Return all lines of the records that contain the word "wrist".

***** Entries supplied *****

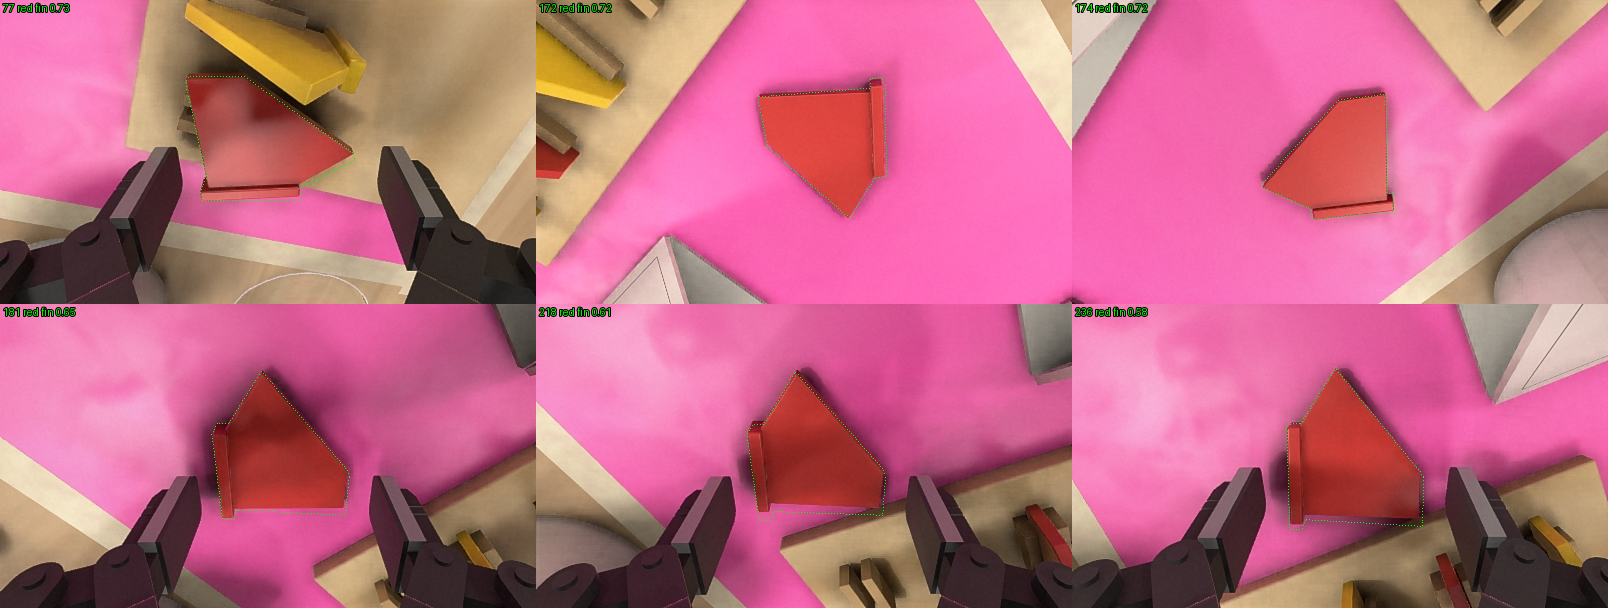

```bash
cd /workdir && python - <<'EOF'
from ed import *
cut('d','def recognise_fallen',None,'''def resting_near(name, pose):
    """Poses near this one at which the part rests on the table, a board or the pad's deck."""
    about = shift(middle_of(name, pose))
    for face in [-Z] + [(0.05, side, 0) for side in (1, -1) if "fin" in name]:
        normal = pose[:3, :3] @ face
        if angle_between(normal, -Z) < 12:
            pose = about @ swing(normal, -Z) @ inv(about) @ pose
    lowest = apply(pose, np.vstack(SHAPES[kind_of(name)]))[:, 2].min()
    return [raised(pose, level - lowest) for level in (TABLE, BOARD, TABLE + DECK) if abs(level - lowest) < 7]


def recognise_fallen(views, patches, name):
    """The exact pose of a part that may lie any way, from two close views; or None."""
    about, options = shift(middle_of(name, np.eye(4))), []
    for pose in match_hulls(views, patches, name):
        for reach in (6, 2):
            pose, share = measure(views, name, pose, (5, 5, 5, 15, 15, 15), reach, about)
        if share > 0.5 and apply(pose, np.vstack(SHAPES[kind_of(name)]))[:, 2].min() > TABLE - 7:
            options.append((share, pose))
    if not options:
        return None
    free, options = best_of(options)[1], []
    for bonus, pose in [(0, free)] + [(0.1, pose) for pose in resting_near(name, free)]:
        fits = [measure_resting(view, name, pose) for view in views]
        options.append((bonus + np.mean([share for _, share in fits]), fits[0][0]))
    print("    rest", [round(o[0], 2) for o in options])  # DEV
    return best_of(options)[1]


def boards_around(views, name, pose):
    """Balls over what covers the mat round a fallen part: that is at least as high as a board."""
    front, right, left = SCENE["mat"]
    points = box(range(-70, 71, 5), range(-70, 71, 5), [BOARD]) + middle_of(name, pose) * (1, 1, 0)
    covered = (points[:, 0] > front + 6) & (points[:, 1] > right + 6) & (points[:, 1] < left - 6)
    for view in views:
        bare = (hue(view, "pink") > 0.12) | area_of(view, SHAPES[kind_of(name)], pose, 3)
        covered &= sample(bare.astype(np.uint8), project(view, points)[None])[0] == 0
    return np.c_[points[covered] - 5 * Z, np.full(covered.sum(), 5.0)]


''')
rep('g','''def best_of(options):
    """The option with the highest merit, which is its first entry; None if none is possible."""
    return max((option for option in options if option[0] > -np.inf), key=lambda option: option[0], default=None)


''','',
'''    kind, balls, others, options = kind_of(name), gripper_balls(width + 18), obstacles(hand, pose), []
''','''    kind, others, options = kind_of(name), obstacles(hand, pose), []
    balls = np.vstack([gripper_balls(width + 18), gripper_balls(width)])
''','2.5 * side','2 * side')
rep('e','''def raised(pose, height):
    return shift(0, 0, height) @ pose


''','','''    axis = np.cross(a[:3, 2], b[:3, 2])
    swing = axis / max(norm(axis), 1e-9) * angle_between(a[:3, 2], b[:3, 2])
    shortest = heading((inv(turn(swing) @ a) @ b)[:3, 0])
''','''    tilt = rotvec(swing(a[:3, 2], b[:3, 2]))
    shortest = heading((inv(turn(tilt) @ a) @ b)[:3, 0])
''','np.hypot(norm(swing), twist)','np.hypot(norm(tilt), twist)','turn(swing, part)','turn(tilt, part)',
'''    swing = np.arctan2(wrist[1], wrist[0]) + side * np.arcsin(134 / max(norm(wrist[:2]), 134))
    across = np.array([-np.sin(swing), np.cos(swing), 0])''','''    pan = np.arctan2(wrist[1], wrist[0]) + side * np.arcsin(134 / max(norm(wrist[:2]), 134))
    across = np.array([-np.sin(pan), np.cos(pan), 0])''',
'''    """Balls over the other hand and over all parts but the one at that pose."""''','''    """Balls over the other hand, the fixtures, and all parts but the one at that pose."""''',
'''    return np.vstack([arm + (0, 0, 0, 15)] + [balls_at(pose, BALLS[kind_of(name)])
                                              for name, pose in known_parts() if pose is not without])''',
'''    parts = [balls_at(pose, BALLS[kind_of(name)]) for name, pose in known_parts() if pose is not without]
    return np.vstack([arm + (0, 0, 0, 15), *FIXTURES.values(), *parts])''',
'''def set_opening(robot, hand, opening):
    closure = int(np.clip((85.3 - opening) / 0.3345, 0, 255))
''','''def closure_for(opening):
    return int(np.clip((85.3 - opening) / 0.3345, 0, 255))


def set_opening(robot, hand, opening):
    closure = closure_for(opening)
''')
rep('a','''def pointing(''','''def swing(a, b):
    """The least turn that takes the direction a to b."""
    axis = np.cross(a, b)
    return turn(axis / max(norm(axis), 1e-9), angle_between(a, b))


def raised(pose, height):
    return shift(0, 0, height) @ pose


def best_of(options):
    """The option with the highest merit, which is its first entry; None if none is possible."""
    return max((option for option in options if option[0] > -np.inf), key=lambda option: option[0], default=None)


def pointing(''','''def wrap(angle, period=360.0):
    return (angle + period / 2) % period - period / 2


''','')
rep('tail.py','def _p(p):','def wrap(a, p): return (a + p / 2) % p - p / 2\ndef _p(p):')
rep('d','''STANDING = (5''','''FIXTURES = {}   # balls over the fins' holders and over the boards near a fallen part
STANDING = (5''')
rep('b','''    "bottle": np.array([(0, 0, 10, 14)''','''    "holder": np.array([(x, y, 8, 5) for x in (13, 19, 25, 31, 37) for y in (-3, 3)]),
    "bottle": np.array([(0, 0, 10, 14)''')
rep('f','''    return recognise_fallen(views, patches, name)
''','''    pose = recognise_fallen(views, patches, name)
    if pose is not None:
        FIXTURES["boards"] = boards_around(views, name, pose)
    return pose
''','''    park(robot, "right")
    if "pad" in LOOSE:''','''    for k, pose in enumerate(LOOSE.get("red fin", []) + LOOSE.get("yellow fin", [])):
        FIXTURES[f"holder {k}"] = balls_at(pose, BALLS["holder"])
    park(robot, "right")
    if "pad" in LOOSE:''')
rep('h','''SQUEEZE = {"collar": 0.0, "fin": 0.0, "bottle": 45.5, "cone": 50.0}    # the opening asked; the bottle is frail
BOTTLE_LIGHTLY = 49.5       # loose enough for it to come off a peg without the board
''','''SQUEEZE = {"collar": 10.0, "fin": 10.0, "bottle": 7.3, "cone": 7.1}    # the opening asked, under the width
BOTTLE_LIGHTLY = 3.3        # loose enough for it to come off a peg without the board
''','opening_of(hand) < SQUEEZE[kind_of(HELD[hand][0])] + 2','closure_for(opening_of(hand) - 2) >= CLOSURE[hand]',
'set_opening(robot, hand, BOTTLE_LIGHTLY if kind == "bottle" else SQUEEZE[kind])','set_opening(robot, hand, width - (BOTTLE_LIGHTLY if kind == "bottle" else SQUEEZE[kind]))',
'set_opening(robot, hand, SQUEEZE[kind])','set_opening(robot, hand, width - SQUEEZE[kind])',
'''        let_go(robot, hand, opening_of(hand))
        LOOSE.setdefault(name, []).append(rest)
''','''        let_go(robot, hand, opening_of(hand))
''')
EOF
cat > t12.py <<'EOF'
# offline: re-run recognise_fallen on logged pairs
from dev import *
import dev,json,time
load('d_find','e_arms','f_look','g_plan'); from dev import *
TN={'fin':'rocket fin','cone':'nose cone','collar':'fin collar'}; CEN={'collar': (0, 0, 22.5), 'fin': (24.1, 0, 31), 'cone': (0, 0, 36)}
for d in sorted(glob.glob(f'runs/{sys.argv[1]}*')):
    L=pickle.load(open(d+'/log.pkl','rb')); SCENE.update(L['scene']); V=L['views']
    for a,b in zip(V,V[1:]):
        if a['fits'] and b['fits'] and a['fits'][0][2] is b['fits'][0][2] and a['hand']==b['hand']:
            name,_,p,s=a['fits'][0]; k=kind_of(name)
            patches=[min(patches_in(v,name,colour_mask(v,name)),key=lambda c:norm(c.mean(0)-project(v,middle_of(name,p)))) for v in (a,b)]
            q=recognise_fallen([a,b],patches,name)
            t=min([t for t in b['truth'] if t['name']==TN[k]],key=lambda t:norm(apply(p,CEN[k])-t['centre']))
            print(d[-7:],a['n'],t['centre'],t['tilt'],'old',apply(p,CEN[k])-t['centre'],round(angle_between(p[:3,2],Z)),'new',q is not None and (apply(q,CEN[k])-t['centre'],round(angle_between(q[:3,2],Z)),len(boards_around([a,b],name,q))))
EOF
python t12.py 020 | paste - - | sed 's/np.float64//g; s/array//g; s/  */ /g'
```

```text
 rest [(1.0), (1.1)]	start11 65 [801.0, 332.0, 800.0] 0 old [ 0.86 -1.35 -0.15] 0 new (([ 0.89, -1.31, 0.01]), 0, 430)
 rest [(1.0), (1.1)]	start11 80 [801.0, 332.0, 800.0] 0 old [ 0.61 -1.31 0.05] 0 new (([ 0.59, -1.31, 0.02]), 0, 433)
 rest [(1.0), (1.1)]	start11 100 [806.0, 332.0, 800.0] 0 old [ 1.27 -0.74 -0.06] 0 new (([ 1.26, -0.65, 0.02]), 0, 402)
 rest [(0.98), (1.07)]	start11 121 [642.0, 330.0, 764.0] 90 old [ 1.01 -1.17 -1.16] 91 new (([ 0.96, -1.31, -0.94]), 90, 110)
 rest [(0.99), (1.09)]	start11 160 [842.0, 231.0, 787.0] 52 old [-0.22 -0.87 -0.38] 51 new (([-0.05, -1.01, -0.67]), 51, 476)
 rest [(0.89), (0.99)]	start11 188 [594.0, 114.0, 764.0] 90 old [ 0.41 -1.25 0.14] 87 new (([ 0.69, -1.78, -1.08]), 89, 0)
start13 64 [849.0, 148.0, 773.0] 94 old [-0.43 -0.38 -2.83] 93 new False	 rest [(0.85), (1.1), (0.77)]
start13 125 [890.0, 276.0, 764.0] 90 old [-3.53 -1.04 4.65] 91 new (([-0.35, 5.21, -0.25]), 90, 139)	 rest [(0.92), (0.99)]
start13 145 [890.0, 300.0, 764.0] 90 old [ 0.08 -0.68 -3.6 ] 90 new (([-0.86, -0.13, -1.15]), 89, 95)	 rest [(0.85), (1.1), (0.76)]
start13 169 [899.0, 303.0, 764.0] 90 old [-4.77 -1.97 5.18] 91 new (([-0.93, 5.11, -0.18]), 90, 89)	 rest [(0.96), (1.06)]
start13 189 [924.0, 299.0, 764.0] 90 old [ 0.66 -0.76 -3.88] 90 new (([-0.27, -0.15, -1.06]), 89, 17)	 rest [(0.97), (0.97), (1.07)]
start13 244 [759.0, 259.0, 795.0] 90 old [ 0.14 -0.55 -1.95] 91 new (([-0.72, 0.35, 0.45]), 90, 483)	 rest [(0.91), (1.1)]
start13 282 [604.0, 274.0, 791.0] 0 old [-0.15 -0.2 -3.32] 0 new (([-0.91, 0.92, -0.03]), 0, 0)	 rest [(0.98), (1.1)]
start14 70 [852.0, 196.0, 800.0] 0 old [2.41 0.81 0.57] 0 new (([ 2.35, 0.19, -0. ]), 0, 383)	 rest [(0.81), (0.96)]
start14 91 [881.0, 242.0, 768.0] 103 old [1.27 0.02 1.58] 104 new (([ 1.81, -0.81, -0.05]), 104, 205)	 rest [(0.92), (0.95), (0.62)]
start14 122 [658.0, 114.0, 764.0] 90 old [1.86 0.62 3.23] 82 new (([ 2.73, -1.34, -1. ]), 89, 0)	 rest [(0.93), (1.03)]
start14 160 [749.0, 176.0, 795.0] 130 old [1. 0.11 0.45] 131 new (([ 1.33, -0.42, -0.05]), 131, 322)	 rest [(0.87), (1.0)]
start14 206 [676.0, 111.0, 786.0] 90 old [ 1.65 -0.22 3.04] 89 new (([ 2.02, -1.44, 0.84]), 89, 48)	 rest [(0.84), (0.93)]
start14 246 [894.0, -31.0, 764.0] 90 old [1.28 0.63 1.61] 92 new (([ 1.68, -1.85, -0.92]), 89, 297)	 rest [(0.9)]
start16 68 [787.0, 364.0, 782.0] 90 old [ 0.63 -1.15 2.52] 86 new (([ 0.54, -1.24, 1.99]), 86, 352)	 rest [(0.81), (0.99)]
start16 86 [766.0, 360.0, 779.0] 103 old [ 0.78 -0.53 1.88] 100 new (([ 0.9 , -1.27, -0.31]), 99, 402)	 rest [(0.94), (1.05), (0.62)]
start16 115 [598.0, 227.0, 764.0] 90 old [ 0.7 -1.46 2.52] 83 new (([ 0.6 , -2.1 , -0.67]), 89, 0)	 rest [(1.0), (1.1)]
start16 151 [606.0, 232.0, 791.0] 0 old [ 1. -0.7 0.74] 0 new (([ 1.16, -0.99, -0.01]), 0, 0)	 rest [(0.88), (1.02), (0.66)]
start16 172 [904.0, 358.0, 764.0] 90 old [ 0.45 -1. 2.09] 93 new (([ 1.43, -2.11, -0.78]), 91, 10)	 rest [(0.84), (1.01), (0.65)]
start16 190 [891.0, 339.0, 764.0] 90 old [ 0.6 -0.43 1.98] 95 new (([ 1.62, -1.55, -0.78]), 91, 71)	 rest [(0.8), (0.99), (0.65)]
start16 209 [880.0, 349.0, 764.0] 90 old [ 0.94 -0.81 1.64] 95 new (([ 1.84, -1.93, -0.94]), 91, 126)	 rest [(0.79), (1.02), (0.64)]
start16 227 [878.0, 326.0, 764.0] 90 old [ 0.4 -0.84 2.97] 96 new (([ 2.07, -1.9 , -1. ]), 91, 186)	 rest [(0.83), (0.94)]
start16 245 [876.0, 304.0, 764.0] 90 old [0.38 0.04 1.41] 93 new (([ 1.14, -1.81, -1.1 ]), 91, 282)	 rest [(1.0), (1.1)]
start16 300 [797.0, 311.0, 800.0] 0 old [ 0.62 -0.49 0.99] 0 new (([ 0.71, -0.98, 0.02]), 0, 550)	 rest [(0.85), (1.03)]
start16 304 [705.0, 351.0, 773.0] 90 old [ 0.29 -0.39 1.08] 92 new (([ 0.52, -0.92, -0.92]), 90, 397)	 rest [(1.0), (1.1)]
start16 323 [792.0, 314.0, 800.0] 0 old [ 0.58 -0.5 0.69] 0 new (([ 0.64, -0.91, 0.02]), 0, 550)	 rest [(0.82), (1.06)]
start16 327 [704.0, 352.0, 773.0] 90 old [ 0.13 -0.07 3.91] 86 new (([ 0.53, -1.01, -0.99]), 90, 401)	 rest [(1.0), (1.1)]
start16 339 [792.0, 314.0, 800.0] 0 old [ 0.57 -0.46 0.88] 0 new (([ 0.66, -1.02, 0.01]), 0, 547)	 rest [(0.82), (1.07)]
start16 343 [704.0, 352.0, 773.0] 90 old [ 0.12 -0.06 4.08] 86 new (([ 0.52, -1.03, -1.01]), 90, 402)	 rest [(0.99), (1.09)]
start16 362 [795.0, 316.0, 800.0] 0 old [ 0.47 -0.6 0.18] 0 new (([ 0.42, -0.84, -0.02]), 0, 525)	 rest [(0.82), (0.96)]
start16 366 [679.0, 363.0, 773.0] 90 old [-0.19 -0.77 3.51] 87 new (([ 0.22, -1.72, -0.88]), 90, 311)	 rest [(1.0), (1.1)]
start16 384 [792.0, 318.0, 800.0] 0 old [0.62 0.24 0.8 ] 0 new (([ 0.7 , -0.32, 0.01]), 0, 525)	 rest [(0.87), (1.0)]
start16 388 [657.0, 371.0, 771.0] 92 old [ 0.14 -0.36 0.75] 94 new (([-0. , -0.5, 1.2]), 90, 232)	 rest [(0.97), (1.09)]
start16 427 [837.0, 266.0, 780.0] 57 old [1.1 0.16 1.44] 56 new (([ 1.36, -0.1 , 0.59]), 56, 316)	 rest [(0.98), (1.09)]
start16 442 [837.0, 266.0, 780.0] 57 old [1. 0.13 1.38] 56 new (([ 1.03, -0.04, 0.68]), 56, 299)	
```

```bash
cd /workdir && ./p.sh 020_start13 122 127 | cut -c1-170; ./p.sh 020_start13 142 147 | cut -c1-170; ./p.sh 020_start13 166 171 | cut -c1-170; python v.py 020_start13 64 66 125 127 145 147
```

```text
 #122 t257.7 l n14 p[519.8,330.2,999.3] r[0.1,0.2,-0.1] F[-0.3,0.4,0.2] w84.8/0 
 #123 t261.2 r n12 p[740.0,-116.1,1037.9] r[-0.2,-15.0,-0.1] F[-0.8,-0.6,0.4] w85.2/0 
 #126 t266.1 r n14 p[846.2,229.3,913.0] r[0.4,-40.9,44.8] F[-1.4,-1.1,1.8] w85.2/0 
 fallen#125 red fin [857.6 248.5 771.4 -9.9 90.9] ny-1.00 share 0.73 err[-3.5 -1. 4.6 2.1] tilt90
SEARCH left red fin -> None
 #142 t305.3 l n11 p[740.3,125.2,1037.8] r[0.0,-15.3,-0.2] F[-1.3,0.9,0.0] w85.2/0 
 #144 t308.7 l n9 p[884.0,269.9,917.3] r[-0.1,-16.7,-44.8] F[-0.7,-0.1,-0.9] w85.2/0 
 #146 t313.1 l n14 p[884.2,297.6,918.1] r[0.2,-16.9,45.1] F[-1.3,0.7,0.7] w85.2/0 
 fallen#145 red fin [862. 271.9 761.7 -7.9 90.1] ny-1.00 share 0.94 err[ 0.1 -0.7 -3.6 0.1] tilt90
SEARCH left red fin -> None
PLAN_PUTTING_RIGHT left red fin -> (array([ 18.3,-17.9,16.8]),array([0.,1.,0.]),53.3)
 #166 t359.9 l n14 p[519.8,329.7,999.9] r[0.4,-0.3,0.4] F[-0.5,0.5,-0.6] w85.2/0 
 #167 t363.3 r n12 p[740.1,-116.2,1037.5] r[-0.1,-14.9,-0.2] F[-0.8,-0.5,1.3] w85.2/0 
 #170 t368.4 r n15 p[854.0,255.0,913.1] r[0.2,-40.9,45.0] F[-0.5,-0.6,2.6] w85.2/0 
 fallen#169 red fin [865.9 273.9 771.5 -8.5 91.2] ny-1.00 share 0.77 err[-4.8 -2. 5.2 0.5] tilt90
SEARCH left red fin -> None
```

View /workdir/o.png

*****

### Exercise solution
'''    swing = np.arctan2(wrist[1], wrist[0]) + side * np.arcsin(134 / max(norm(wrist[:2]), 134))
    across = np.array([-np.sin(swing), np.cos(swing), 0])''','''    pan = np.arctan2(wrist[1], wrist[0]) + side * np.arcsin(134 / max(norm(wrist[:2]), 134))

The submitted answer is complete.